A series of comical conspiracies surround China's alleged cyber espionage. The report claims that Chinese cyber actors will "almost certainly … engage in wide-ranging cyber espionage to steal [U.S.] intellectual property and personally identifiable information (PII)," while failing to cite the source of this so-called engagement. Instead, the report's best case is another hypothetical: that targeting U.S. businesses and government agencies helps alleged Chinese cyber actors bolster their civil-military industrial development, gain an economic advantage and support intelligence operations.

Moreover, the overarching evidence underpinning these cyber espionage accusations is a September testimony from Christopher Wray, the Federal Bureau of Investigation director. This is the same testimony in which Wray also speculates the likelihood of data theft among American adults, and drives a wedge between Chinese citizens and their sovereign government.

These glaring inaccuracies appear to confirm fears that the report was politically influenced to suit the Trump administration's policy preferences. Earlier last month, Brian Murphy, the former head of the Homeland Security Department's intelligence branch, revealed in a whistle-blower complaint that he was ordered by Acting DHS Secretary Chad Wolf to focus on the activities of China and Iran.

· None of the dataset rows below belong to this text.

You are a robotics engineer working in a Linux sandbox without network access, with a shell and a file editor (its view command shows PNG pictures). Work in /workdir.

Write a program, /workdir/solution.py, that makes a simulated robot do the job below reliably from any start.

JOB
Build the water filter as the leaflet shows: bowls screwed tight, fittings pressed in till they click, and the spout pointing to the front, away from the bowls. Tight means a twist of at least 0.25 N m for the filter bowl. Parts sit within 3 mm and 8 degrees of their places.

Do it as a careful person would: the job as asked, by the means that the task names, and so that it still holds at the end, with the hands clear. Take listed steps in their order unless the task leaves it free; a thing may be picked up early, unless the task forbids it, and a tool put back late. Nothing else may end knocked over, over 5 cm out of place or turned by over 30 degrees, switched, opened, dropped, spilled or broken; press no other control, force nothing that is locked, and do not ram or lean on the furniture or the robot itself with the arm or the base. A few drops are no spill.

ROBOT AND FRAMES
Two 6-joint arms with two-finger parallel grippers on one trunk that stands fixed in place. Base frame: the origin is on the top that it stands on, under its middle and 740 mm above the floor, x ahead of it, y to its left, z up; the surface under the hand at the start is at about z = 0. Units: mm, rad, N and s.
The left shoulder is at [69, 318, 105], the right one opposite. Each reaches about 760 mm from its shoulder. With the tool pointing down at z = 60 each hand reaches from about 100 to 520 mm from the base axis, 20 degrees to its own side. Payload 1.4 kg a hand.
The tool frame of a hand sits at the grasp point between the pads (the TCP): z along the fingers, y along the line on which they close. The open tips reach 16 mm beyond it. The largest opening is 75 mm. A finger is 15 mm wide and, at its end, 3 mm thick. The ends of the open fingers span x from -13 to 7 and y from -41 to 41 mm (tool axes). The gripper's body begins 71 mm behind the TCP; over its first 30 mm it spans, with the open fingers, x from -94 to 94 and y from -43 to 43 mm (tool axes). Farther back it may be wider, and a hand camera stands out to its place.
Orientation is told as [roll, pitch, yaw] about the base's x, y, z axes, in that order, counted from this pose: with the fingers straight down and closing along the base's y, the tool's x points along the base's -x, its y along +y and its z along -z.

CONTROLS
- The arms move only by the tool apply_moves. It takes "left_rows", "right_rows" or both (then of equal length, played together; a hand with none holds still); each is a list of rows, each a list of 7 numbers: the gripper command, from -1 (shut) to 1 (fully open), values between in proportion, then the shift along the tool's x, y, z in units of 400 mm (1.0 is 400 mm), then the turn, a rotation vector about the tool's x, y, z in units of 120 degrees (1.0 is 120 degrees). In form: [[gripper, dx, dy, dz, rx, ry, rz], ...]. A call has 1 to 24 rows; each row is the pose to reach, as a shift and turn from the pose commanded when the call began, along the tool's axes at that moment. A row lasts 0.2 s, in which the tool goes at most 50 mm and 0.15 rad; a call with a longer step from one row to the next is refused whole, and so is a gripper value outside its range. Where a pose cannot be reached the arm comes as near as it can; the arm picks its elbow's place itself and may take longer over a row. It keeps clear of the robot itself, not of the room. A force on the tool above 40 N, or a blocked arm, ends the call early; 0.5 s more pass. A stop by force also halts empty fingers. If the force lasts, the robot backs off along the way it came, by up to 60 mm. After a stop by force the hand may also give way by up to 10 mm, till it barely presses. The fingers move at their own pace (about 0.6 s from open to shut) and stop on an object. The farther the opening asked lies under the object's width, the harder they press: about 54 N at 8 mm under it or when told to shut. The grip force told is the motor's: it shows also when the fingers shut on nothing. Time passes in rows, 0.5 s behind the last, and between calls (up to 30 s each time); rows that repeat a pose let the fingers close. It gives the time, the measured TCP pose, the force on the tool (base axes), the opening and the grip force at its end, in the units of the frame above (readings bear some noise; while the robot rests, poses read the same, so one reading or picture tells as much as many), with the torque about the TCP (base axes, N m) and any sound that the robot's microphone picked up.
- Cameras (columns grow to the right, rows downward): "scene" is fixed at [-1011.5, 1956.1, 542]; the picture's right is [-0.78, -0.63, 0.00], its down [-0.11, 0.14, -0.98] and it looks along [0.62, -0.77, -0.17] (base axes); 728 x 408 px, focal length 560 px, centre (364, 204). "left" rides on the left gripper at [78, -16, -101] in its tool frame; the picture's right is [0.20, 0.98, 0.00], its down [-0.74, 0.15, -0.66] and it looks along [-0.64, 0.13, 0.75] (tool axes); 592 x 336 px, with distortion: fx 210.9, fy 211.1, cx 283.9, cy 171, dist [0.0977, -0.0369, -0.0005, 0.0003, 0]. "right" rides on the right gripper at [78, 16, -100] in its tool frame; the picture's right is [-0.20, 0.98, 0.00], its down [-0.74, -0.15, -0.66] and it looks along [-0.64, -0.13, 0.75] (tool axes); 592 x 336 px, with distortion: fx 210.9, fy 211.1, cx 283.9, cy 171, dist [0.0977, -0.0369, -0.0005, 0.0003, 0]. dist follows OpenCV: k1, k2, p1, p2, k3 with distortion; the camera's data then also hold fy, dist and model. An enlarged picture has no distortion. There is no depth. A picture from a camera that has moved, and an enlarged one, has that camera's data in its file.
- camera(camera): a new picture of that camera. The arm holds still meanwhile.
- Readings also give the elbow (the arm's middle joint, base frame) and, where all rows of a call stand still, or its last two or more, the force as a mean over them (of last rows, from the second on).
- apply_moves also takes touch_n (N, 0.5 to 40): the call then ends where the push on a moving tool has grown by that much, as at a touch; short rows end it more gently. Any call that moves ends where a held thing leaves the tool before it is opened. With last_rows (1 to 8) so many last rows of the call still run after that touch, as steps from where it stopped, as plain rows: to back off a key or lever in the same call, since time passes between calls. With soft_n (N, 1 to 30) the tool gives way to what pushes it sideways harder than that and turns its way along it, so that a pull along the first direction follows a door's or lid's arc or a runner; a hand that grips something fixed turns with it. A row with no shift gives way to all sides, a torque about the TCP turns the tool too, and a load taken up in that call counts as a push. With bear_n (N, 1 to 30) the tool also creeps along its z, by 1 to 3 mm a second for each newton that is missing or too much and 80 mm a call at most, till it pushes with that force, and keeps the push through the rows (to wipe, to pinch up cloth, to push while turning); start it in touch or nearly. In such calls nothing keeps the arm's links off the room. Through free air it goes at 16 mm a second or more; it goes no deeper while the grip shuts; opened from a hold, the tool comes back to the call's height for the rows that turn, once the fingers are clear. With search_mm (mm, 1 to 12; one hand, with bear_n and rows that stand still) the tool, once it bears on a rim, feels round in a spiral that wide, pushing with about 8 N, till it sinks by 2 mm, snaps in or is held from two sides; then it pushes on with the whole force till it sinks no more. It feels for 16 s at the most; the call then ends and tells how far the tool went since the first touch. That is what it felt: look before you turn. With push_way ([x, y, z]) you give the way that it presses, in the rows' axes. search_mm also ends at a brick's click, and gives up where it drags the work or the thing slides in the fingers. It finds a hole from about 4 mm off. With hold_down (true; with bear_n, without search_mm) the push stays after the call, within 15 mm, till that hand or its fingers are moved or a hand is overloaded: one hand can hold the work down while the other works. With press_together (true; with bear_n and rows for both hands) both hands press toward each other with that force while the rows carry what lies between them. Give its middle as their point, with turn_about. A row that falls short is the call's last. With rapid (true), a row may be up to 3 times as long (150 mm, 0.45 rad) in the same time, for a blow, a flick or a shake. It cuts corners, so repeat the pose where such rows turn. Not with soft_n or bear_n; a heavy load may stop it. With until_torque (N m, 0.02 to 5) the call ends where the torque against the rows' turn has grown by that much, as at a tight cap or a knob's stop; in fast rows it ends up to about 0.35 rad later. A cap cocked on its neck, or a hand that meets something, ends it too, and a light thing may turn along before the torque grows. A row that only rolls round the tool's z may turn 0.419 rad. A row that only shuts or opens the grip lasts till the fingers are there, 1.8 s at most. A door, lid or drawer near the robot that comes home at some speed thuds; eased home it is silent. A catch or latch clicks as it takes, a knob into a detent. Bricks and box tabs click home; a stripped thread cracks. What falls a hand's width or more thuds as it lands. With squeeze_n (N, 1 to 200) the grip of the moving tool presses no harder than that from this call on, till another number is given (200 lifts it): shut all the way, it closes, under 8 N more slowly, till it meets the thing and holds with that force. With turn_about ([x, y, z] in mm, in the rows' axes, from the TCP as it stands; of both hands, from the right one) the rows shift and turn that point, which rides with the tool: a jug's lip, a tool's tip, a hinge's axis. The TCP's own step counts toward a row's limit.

This brand of political documentation becomes amply evident in the report's more pressing themes, such as COVID-19 disinformation, where the rise of pandemic disinformation is somehow deemed a product of the Chinese state. By bashing Beijing, the report succeeds in masking the broad-based propaganda touted by the Trump administration as COVID-19 response efficiency: downplaying outbreak briefings, pushing unproven COVID-19 treatment guidance, pressurizing regulatory authorities, billing the World Health Organization as partisan and deflecting six-digit COVID-19 death counts on Beijing.

It is against this backdrop, that the report's election interference hoax is no different. All doubts were put to rest by Wolf in last month's congressional hearing: "We don't have any specific intelligence that they [China, Russia and Iran] are focusing on election infrastructure."